Le lac de Sylans, d’une superficie de près de cinquante hectares et d’une longueur de deux kilomètres, offrait des conditions idéales pour la formation de glace de qualité.
Son eau, très pure en raison de sa faible minéralisation, et son faible ensoleillement en faisaient un site propice à la production de glaçons limpides. C’est alors qu’au milieu du XIXe siècle, un cafetier de Nantua, Joachim Moinat, comprit le potentiel de cette ressource.
En 1864, il se lança dans l’exploitation de la glace, obtenant l’accord des communes du Poizat et des Neyrolles, propriétaires du lac.
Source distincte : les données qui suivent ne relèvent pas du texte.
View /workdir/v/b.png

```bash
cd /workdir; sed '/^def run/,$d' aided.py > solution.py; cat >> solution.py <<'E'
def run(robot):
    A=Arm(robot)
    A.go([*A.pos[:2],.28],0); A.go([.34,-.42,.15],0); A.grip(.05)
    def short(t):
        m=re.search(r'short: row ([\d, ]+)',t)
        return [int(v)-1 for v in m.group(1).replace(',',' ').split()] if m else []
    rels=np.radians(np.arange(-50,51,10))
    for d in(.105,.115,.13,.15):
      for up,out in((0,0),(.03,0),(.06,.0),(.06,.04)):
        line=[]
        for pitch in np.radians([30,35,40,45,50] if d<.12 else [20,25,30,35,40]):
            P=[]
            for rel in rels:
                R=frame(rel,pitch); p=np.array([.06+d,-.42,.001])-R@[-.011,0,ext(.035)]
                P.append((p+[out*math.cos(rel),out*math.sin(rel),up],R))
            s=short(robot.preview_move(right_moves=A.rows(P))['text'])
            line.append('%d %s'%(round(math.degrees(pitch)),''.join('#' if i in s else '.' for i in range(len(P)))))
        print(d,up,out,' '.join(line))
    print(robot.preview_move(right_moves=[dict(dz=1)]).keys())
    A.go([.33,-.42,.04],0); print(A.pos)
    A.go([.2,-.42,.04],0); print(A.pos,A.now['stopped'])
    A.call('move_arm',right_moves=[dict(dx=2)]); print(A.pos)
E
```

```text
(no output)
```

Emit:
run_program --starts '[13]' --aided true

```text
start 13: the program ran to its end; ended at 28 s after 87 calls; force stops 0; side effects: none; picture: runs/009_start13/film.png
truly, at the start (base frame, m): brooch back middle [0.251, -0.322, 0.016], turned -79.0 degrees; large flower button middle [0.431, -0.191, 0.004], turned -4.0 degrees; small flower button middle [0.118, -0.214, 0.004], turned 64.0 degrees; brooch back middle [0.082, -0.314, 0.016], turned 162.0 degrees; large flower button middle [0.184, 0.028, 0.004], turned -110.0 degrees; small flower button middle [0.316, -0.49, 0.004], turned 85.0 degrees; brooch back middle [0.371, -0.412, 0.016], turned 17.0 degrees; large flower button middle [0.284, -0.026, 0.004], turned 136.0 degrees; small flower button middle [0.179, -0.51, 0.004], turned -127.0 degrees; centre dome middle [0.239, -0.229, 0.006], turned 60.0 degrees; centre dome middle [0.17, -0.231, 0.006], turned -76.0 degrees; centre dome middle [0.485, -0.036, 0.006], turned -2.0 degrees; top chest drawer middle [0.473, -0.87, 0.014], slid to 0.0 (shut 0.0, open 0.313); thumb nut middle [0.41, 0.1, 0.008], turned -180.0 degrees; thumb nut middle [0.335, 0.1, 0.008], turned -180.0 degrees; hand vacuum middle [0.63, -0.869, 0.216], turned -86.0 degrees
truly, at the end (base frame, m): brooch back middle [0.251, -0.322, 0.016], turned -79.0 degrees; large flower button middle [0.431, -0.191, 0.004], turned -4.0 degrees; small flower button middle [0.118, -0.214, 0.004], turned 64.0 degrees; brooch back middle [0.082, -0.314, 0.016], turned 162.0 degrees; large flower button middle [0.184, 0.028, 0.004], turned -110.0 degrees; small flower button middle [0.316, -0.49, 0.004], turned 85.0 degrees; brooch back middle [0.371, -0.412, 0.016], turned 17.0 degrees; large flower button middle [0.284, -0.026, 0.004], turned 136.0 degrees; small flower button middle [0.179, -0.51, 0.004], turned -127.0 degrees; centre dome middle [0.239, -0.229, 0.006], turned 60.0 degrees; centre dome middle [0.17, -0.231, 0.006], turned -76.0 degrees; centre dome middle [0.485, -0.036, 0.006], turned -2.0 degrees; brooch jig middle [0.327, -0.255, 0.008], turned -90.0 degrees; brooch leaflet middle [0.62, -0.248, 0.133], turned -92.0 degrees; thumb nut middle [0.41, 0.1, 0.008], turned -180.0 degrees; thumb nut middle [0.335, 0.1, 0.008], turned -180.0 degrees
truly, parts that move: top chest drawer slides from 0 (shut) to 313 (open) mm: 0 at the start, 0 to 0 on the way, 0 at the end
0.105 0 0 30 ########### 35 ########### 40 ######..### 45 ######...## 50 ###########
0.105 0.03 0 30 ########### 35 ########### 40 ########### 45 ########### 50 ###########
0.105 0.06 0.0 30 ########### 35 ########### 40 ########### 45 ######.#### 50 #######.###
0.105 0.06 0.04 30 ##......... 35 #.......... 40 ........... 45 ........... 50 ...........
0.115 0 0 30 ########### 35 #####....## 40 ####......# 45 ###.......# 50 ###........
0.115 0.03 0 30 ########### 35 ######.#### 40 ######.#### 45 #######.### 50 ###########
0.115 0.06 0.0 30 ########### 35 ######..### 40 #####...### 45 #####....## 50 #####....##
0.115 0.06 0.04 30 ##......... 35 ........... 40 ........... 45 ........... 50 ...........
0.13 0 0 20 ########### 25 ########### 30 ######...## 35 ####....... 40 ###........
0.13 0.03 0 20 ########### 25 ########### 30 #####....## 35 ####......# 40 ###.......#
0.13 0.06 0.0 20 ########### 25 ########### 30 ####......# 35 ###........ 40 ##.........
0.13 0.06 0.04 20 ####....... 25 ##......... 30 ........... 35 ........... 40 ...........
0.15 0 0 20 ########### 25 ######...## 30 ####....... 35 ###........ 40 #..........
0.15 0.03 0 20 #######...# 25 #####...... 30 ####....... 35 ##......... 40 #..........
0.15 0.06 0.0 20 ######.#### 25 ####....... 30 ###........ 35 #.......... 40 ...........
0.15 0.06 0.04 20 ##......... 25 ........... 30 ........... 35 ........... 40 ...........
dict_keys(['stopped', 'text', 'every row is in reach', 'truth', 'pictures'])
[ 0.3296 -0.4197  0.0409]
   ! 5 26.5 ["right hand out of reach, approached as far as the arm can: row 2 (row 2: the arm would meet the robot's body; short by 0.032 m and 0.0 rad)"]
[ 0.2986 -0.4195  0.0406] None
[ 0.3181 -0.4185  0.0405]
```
À partir de 1869, il fit construire des bâtiments en bois dotés de murs isolants pour conserver la glace. Son activité se développa rapidement, employant jusqu’à 300 ouvriers travaillant en deux équipes, jour et nuit : les Glacières de Sylans étaient nées.

Les Glacières de Paris font rentrer le site dans l’ère industrielle
L’ouverture de la ligne des Carpates en 1882 et le raccordement au réseau ferroviaire de la compagnie Paris-Lyon-Méditerranée permirent d’élargir les débouchés. La glace de Sylans fut expédiée vers Lyon, Paris, Toulon, Marseille, Genève et même Alger. En 1884, Moinat céda son activité à la société des Glacières de Paris, marquant le passage à une exploitation industrielle.
Entre 1890 et 1910, d’importants investissements furent réalisés pour perfectionner les entrepôts, désormais en pierre et capables de stocker jusqu’à 70 000 mètres cubes de glace. En 1905, une dalle de béton fut ajoutée pour améliorer la conservation jusqu’à l’été. Les bâtiments annexes abritaient cantine, écurie, poudrière, ateliers de réparation et bureaux.

Une dernière récolte en 1917, à cause la guerre et du réchauffement
À son apogée, la production atteignait 300 000 tonnes de glace lors des hivers rigoureux. En été 1894, jusqu’à 50 wagons quittaient quotidiennement le site, la glace étant protégée par une toile de jute, vingt centimètres de paille et des bâches. Malgré les précautions, la déperdition restait limitée : sur dix tonnes expédiées, huit parvenaient à destination. Le déclin s’amorça au tournant du XXe siècle.
Le réchauffement climatique réduisit les récoltes de glace, tandis que la Première Guerre mondiale désorganisa l’activité. La dernière récolte eut lieu en 1917. Surtout, l’avènement de la glace artificielle et la généralisation des réfrigérateurs sonnèrent le glas des glacières naturelles. En 1926, la société des Glacières de Paris restitua le site aux communes, qui laissèrent les installations à l’abandon.


Un nouveau parcours en immersion 3D
Rachetés fin 2007 par la Communauté de communes du lac de Nantua, les lieux furent réhabilités, avec une ouverture au public en octobre 2013. Aujourd’hui, un sentier d’interprétation permet de découvrir ce patrimoine industriel exceptionnel. Et, récemment, Haut-Bugey Agglomération a lancé un nouveau parcours immersif en 3D, afin de rendre accessible les bâtiments en ruine. Cette visite plonge les visiteurs dans le quotidien des ouvriers de l’époque, avec des jeux et des quizz, et fait découvrir un patrimoine jusqu’à alors inaccessible à 70 %.